I force air into my body. And desperately change the subject. “So your brother’s getting married?”
“He is.” Malcolm keeps his focus on his computer screen. “It’s a secret, though, so please don’t go around telling anyone. Be certain the invitations reflect its discreet nature.”
“Understood.” Not telling secrets is part of my job description as the Swallow brothers’ executive assistant anyway. “Congratulations to him. Whoever he’s marrying is a very lucky woman.”
Malcolm freezes. Agonizingly slow, he turns his focus to me. “What?”
I stare at him. “Did I say something wrong?” I’m nearly positive my comment was classic and tired, a tried-and-true script for after having heard about someone’s impending nuptials.
“You believe that the woman ending up with my brother is lucky?”
Threads of confusion weave into the air around me. “Is she…not?”
“She is. Of course she is.” Malcolm plants his palms on his desk and rises, leaning toward me. “Ivy’s wonderful. I know that. She knows that. You aren’t supposed to know that.”
I have no idea what’s going on. “Am I not supposed to know that because he’s a little bit grumpy?”
“Little bit?” Malcolm whispers. “Where, pray tell, do you go about deciding he’s only a little bit grumpy?”
I deflate. I dunno, man. He doesn’t smile much, but he also doesn’t make me jump through hoops for him. He’s the definition of professional with me. I appreciate that. “Maybe I’m confusing grumpy with professional.”
Malcolm’s eye twitches.
For my own safety, I take half a step back. “What…?”
“The man I cannot get to wear appropriate business attire to the office ever is…professional to you?” He falls into his chair, leans back, and cages his mouth in his fingers. “Quick question.”
I shift my weight, bracing for his quick question.
“Do you like Ivy?”
“He’s a tolerable boss.”
Malcolm mouths the word tolerable, then says, “Am…I also a tolerable boss?”
I deadpan. “No.”
He sags. “What a relief.”
My lips pinch. “You don’t want to be tolerable?”
“Of course not.” He drops his hand from his face. “Tolerable is practically indifferent. I’d loathe to be a point of indifference to you.”
Uh-huh… Interesting. Considering my singular goal in life is to maintain nothing less.

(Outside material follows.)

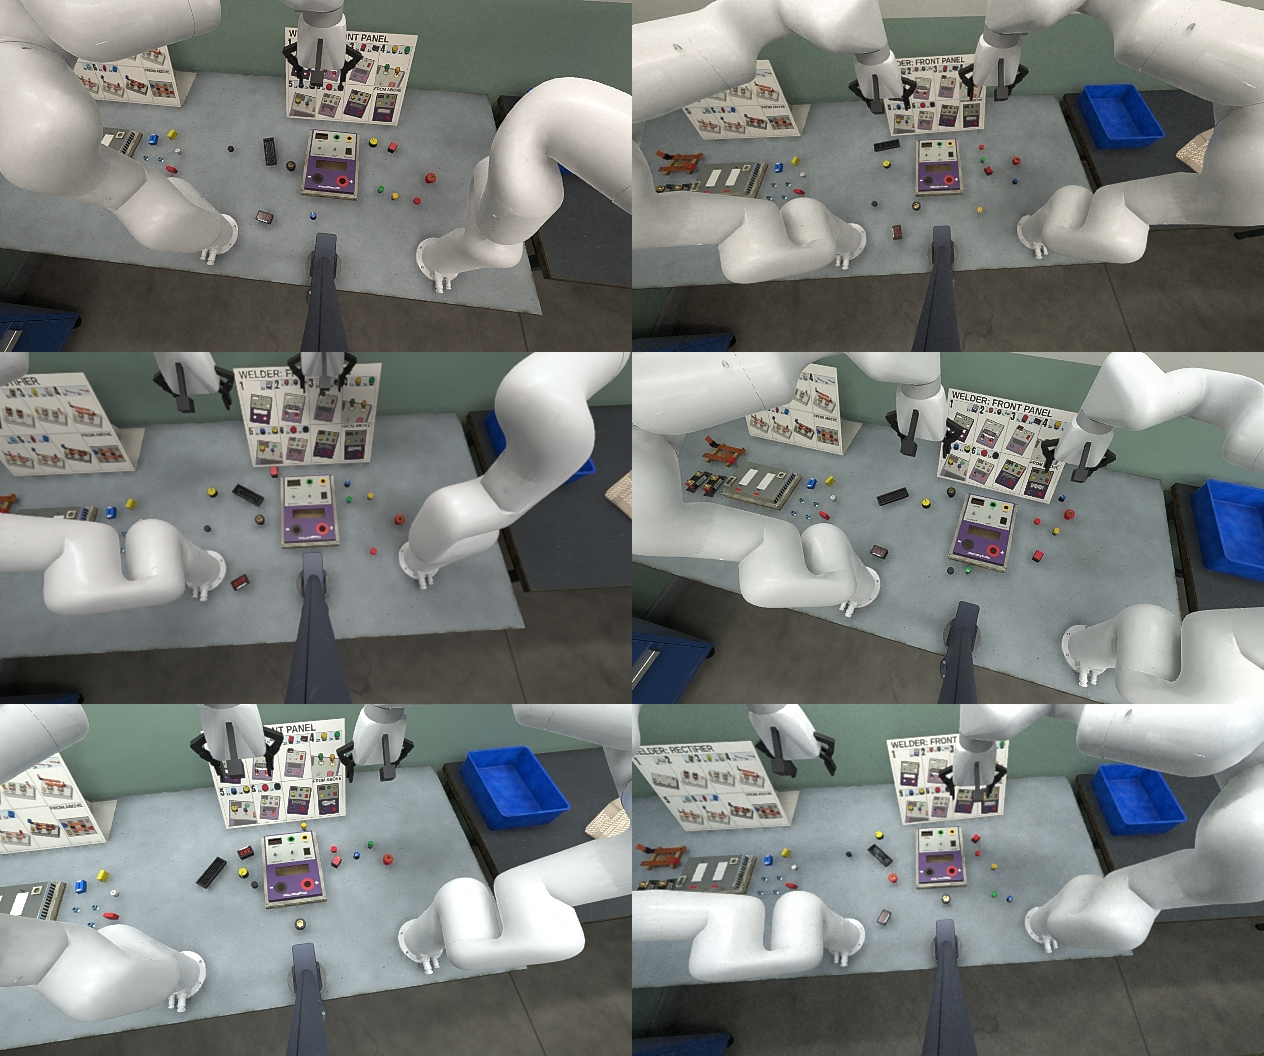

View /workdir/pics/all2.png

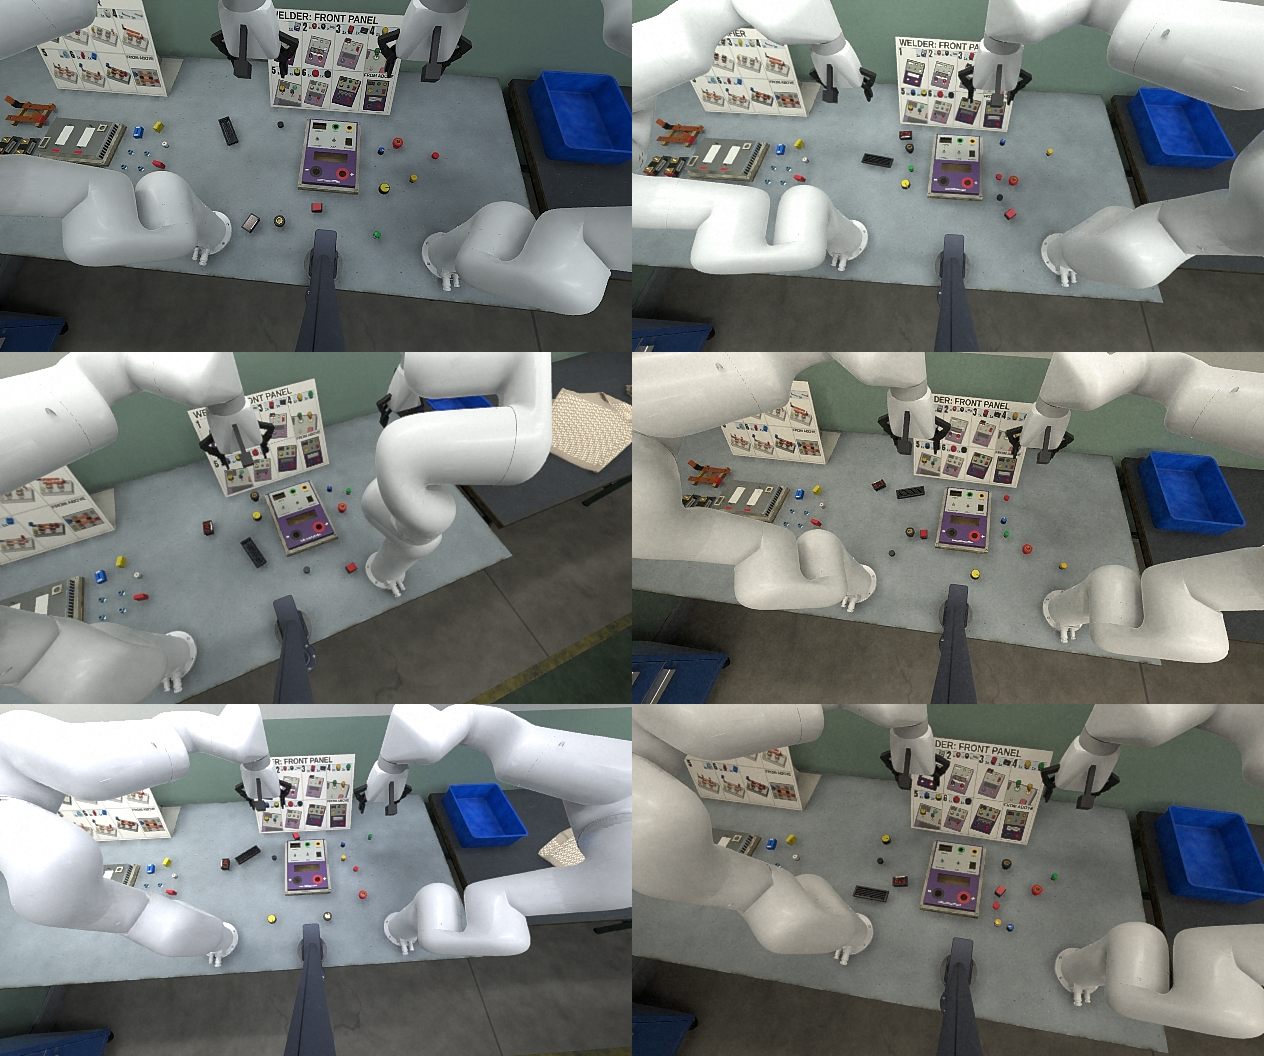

Indifferently, I check my notes. “Is there anything else for right now, sir?”
“Now you’re just being mean.”
“Sorry. Is there anything else for right now, crow?” I comment, drily.
His cold attention heats. “Very mean.” He waves a flippant hand. “No, dearest dove. I’ve no other games to play with you at the moment. A pity, I’m sure.”
Holding my tone on a taut leash, I drawl, “Massive shame.” I start heading back to my desk. “I’ll begin researching cello musicians and finalize the invitations with Iverson, then.”
“Wait.”
I stop, feet from the exit.
“Turn around.”
Despite the new dynamics sprouting between us, old habits die hard, and I face him.
Head cocked against the backrest of his chair, he takes me in, a certain despicable high wafting off him. “Go out with me this weekend. Tomorrow.”
“Tomorrow, I can’t.”
“Truly? What are you doing?”
“I shop and meal prep on Saturdays. It’s an all-day event.”
He perks.
Before he can speak, I say, “No, you can absolutely not be anywhere near me or my food while I’m preparing it.”
Sad puppy returns, a mournful edge to his voice as he mutters, “Sunday, then?”
Unfortunately, I am free. “What do you want to do?”
He refuses to tell me, or let me leave, until I agree to let him pick me up at two.